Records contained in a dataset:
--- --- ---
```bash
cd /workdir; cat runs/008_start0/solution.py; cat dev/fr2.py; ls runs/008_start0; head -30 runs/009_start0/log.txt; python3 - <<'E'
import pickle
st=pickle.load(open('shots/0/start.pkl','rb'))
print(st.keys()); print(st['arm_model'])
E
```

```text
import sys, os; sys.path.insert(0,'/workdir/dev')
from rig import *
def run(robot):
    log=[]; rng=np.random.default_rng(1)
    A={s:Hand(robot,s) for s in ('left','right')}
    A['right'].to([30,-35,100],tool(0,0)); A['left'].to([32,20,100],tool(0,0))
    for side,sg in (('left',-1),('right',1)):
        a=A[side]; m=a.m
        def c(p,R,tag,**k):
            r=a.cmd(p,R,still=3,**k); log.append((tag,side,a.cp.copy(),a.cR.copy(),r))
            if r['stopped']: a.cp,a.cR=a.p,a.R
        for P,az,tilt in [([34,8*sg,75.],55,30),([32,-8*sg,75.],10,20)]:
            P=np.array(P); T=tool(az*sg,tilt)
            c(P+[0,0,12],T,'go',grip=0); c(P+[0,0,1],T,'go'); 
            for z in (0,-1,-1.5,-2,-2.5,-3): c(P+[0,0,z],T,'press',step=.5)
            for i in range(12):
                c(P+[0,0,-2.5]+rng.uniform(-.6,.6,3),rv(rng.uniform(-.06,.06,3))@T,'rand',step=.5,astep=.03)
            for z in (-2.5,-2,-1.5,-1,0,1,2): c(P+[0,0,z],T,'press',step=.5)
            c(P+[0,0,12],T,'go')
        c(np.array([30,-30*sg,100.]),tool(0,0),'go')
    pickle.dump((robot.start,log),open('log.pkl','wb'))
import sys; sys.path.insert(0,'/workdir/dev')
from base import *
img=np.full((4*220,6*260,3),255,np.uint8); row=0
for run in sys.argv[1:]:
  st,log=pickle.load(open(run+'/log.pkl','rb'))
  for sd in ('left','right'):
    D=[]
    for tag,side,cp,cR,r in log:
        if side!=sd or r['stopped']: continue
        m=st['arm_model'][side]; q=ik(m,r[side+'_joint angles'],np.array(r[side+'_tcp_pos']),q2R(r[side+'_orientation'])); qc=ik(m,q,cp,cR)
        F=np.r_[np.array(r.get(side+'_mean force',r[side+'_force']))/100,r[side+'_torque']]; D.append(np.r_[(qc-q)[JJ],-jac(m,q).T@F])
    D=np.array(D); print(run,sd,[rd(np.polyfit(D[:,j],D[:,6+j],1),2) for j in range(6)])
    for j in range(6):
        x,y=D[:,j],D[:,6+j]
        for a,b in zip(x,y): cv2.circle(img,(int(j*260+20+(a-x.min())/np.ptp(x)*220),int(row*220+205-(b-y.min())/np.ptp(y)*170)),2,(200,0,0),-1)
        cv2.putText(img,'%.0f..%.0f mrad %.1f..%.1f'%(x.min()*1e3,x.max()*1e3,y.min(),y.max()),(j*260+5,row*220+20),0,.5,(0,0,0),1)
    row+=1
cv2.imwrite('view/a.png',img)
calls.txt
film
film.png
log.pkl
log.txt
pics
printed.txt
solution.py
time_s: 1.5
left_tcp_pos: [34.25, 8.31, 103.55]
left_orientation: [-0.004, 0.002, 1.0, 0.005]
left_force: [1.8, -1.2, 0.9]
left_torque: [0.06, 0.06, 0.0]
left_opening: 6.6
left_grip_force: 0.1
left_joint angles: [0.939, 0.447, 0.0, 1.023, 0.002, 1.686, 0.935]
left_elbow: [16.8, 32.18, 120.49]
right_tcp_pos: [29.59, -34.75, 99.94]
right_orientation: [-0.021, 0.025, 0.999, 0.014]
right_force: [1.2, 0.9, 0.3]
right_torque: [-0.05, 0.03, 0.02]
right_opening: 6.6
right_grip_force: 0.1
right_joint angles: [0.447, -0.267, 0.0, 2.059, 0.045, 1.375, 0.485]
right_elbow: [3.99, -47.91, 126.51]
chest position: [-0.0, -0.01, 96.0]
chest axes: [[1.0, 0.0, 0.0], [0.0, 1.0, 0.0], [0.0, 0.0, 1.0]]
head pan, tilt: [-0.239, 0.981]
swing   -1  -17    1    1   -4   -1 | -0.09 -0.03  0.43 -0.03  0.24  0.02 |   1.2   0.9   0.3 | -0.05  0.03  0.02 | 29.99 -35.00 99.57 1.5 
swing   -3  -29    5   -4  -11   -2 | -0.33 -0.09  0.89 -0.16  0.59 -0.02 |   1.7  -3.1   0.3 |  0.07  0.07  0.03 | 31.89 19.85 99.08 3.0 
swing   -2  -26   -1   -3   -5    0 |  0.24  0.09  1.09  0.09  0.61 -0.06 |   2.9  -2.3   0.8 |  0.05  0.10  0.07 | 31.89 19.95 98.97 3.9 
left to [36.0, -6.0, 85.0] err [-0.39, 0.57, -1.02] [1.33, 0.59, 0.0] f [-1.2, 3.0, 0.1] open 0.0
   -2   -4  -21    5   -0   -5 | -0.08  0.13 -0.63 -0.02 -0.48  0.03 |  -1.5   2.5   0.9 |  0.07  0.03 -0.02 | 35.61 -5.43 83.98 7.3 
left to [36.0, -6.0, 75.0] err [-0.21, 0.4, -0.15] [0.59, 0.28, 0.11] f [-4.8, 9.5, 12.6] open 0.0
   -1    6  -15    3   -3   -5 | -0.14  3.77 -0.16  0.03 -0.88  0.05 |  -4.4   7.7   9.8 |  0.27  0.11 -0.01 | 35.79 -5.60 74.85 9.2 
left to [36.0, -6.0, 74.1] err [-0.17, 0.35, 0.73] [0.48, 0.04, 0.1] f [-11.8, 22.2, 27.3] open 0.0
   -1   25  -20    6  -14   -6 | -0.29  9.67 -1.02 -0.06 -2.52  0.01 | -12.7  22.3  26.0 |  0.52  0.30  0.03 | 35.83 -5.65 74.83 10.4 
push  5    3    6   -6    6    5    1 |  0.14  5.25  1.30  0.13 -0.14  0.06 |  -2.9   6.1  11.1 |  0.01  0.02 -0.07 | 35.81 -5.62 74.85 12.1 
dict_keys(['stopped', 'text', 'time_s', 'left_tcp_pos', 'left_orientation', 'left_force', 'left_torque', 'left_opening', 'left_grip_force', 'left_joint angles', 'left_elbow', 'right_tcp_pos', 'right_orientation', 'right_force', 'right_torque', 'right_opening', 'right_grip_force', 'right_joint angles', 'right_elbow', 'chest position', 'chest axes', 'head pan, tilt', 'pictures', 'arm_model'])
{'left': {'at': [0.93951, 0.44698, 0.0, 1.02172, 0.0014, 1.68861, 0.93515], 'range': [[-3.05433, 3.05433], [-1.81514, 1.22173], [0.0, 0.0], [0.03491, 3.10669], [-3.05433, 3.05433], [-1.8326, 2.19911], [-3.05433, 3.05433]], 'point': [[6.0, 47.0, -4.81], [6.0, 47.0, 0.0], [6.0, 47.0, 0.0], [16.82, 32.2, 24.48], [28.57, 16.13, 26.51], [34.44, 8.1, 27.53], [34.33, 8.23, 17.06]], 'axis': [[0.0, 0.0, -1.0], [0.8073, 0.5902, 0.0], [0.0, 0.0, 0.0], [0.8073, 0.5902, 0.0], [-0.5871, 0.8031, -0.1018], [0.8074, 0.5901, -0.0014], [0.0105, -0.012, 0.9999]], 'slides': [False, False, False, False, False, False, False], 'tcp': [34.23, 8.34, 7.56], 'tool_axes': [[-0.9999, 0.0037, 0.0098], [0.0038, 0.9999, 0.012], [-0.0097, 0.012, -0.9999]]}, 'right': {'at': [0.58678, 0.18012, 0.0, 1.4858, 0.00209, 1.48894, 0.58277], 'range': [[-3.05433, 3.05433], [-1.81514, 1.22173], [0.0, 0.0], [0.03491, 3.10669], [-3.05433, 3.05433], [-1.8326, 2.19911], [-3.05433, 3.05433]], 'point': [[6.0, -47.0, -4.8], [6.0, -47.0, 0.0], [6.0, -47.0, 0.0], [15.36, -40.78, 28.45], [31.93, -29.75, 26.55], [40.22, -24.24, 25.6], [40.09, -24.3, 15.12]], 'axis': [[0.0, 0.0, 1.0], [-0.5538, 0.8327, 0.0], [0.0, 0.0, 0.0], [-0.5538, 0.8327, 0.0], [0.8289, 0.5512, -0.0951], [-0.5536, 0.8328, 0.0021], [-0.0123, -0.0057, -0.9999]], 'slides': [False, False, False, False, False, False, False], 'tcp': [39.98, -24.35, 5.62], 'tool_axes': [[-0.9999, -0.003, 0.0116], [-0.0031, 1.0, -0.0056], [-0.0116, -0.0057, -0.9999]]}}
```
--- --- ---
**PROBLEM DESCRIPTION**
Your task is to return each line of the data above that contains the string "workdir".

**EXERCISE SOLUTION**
cd /workdir; cat runs/008_start0/solution.py; cat dev/fr2.py; ls runs/008_start0; head -30 runs/009_start0/log.txt; python3 - <<'E'
import sys, os; sys.path.insert(0,'/workdir/dev')
import sys; sys.path.insert(0,'/workdir/dev')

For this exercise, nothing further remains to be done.